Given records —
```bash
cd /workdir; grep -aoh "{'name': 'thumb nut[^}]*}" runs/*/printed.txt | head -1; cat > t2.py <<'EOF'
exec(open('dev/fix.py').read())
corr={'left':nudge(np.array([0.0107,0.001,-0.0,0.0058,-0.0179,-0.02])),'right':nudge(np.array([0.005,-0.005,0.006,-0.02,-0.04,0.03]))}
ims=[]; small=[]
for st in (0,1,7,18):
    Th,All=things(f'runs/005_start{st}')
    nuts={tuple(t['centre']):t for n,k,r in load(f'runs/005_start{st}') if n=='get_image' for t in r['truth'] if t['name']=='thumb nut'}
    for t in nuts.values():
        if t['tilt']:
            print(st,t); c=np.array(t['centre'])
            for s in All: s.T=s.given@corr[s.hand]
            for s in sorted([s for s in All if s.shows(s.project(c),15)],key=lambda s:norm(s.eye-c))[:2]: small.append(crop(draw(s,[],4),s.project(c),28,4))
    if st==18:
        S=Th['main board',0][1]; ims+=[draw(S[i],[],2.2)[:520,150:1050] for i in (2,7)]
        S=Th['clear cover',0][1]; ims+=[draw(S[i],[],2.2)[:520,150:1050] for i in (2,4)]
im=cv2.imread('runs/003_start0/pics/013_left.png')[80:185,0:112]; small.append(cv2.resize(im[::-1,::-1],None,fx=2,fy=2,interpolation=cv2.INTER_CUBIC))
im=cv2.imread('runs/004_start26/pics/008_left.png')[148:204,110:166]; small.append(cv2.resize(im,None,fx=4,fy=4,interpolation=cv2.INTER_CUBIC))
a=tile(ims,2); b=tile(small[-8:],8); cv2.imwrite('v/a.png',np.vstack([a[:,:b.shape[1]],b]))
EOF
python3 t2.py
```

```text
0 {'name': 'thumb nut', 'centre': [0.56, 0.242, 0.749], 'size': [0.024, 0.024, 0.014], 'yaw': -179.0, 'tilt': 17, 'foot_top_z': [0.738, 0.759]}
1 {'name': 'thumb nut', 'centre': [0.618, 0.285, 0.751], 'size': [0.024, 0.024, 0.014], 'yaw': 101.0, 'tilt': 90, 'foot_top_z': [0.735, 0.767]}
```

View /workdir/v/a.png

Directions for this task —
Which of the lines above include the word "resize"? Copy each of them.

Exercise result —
im=cv2.imread('runs/003_start0/pics/013_left.png')[80:185,0:112]; small.append(cv2.resize(im[::-1,::-1],None,fx=2,fy=2,interpolation=cv2.INTER_CUBIC))
im=cv2.imread('runs/004_start26/pics/008_left.png')[148:204,110:166]; small.append(cv2.resize(im,None,fx=4,fy=4,interpolation=cv2.INTER_CUBIC))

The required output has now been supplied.